I have found that “View All Headers” often does not, in fact, display all of the headers. It tends to hide extra sender- and recipient-related headers beyond the basic “To:”, “From:” and “Cc:” fields, and sometimes it hides some of the “Received:” headers that can be vital to determining a message’s true origin. “View Raw Source” will consistently display all of the headers, so I normally just go straight to that.

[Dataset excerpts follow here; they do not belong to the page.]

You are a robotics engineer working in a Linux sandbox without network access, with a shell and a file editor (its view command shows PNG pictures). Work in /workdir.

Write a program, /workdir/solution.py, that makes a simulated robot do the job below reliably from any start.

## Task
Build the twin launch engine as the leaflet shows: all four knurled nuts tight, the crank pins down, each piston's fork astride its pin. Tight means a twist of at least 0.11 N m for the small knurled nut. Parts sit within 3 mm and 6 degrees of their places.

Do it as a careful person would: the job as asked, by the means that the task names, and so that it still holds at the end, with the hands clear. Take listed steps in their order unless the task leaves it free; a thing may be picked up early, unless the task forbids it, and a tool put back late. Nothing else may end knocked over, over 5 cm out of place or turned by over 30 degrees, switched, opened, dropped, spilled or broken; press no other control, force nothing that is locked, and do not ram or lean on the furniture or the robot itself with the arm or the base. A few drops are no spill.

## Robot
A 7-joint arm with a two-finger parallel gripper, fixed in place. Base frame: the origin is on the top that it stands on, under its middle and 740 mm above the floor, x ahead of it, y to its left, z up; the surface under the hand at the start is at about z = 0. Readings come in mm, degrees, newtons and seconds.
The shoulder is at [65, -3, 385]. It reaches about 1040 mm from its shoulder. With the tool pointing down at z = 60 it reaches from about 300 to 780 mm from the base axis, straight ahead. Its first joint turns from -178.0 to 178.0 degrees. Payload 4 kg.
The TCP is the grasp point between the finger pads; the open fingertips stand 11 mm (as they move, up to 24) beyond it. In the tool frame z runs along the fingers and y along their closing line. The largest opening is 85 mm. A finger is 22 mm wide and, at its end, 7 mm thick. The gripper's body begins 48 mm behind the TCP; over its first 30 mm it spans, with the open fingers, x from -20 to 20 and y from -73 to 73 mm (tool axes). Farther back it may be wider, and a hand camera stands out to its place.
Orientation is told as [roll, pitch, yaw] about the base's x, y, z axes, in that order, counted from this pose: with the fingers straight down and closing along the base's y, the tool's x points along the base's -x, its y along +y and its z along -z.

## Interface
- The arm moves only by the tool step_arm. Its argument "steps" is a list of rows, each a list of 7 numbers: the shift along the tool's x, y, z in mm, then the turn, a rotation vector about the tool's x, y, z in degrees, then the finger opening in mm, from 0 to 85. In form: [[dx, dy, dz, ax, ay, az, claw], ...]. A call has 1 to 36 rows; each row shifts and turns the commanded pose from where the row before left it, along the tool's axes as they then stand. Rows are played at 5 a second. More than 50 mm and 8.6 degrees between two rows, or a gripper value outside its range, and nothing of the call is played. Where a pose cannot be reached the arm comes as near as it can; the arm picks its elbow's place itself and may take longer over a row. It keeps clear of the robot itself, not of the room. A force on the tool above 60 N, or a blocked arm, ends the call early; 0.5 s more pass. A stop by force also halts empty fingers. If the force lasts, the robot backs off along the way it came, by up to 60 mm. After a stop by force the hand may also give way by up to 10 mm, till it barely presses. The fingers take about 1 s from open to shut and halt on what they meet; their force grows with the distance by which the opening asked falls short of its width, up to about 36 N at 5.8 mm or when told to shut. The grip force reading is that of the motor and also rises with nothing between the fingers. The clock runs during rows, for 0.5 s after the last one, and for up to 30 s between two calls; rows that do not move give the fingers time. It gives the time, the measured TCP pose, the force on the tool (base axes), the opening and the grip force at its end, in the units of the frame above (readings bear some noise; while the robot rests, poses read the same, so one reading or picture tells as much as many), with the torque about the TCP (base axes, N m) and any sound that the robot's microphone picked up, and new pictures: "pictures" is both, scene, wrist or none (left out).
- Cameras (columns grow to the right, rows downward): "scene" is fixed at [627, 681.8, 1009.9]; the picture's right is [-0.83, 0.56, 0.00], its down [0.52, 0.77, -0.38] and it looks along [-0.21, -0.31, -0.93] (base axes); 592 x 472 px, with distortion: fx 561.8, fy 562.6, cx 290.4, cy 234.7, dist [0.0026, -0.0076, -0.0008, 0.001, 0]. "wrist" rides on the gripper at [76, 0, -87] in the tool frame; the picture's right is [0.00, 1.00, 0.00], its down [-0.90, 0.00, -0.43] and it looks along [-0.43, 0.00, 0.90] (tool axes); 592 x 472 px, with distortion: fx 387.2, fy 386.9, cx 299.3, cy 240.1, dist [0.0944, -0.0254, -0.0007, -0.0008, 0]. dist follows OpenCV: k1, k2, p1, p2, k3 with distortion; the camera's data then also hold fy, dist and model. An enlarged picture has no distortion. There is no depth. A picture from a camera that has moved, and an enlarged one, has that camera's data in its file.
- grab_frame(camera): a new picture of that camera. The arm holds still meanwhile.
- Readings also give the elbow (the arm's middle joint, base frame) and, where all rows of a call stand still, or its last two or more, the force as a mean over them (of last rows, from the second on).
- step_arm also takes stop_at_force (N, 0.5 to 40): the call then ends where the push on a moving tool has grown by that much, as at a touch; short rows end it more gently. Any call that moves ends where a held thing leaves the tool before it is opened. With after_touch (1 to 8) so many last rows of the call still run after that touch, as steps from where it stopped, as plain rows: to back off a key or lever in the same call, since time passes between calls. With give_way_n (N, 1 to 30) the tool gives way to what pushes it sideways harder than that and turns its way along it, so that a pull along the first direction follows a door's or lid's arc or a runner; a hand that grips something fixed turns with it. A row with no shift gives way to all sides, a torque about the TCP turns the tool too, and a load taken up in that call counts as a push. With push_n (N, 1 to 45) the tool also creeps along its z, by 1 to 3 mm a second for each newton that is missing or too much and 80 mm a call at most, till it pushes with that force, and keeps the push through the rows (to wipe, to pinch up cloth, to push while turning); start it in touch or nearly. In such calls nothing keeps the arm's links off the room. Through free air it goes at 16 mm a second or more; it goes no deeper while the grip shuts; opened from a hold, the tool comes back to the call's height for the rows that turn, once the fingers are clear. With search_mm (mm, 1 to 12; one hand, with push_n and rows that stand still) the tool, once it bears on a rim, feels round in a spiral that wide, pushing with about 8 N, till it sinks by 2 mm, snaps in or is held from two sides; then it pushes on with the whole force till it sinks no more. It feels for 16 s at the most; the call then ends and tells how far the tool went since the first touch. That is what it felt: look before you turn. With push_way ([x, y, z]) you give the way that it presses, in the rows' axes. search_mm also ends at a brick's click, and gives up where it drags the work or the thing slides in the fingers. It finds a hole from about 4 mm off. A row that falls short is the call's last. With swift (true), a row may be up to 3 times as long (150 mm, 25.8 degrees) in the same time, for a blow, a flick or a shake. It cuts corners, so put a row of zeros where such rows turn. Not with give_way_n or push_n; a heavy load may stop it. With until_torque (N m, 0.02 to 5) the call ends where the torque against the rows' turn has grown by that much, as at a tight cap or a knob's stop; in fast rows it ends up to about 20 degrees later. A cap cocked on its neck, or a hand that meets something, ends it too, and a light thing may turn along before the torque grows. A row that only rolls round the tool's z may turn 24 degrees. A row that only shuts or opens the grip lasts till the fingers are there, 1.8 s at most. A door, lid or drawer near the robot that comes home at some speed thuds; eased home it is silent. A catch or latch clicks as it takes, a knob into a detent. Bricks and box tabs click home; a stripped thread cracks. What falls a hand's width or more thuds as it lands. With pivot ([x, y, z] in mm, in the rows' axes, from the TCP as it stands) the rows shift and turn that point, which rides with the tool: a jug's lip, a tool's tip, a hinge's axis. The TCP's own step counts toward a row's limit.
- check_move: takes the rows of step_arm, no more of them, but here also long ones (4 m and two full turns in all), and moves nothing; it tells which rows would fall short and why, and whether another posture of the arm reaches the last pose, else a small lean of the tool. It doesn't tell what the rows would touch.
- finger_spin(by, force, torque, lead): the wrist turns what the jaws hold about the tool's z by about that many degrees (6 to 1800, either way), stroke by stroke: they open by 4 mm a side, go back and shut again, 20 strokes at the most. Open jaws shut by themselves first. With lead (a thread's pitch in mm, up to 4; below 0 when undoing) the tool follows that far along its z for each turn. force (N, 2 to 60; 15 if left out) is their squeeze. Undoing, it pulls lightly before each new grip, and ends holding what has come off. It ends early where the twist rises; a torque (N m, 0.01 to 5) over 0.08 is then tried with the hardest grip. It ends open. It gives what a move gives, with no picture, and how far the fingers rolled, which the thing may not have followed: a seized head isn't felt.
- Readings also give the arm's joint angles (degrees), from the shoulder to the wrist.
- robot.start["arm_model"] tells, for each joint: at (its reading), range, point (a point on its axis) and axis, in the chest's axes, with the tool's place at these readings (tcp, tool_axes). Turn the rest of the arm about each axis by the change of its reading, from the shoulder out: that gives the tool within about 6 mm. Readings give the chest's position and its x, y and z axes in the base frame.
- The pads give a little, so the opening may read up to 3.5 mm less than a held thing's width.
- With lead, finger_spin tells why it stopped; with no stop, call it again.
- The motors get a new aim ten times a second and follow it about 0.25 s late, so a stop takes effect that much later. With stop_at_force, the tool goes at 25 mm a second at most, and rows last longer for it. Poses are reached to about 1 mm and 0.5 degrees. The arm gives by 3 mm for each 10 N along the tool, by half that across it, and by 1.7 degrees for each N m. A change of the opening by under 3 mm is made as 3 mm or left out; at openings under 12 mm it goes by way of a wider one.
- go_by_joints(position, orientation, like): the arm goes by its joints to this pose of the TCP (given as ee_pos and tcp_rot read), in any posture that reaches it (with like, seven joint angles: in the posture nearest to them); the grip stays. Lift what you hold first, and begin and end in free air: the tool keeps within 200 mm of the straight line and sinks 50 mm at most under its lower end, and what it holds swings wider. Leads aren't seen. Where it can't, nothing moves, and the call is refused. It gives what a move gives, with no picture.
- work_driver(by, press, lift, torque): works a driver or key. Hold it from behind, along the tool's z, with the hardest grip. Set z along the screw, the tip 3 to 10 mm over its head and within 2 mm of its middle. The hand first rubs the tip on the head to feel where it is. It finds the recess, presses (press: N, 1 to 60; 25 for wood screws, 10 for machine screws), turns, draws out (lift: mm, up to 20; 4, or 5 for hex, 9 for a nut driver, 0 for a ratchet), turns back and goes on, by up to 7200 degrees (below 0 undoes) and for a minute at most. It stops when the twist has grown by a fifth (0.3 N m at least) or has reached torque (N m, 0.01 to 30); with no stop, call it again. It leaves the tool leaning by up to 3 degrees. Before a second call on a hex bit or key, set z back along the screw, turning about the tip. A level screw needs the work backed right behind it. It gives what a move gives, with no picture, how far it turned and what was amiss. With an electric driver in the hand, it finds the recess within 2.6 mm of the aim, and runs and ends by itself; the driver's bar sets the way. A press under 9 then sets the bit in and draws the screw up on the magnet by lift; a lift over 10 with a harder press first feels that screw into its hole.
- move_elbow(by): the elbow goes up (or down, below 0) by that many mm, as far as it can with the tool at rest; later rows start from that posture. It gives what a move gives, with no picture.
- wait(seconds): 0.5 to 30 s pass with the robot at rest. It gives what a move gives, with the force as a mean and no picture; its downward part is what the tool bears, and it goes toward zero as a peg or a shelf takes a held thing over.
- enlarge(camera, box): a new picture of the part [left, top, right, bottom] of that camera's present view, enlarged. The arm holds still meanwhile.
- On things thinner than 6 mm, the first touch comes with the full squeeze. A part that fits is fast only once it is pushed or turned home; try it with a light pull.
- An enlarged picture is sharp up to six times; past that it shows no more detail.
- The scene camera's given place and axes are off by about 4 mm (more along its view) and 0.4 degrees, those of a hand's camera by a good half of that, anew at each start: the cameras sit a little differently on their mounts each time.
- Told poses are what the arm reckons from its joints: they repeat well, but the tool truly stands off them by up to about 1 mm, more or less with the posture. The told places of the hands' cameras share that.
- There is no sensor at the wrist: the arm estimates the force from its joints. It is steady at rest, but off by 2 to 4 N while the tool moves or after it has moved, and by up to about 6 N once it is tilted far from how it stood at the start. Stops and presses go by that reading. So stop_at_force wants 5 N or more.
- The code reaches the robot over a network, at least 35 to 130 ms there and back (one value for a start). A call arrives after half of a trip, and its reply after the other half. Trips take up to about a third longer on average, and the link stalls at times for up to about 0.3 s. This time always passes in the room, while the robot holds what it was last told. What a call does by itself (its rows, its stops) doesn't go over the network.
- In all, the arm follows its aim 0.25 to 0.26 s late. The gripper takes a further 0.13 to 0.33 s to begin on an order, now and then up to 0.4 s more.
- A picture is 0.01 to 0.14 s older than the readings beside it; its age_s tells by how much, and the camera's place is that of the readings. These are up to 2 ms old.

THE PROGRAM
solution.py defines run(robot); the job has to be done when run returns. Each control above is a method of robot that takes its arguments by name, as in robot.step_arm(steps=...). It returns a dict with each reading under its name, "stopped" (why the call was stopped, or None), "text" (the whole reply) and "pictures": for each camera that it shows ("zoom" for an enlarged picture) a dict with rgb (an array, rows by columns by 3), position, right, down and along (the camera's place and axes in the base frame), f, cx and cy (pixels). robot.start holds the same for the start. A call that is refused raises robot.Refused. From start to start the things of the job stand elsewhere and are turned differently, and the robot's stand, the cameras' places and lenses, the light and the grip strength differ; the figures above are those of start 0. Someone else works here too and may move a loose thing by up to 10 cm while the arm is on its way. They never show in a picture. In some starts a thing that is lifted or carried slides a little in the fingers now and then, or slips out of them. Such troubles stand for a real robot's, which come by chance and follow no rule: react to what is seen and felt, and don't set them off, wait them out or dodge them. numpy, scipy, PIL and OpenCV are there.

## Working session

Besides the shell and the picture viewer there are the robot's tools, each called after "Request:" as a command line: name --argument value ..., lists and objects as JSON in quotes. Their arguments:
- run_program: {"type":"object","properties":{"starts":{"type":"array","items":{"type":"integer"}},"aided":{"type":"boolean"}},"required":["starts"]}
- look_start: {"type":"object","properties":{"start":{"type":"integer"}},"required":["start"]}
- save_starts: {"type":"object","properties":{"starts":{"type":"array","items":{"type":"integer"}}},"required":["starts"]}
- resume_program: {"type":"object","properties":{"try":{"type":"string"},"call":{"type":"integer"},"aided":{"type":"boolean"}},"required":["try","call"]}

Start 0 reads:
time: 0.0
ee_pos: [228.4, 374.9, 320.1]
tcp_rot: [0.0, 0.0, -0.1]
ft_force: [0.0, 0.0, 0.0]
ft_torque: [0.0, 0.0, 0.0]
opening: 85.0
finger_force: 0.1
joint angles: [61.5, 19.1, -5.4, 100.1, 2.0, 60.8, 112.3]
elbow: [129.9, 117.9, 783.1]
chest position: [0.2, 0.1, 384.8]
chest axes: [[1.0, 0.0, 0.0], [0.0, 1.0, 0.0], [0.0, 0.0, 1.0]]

Of course, I bother to do that only if an email purports to be from someone I actually expect to get email from and looks legit on the face of it but contains suspicious content. I’ve recently had a spate of emails purporting to be from PayPal regarding money requests and invoices for transactions I never participated in. (For the record, I never do purchases directly via PayPal. It’s always using PayPal through the actual store’s checkout process. These transactions never result in money requests or PayPal invoices, just an email confirmation (in plain text!) of who and how much.) After verifying the first couple as definitely being not from PayPal and reporting them, I just send them straight to junk now.

3 Likes

Apologies! I sometimes forget that not everyone recognizes my attempts at humor via sarcasm.

2 Likes

Sarcasm is hard to convey in written text. But in this case, it’s not so much about me missing the humor as me preemptively helping the others that I know for certain won’t recognize it as humor. These days, so many people know little about the underpinnings of this stuff we use daily, and I’d rather ruin a joke than see people start to get paranoid about screenshots of suspicious emails.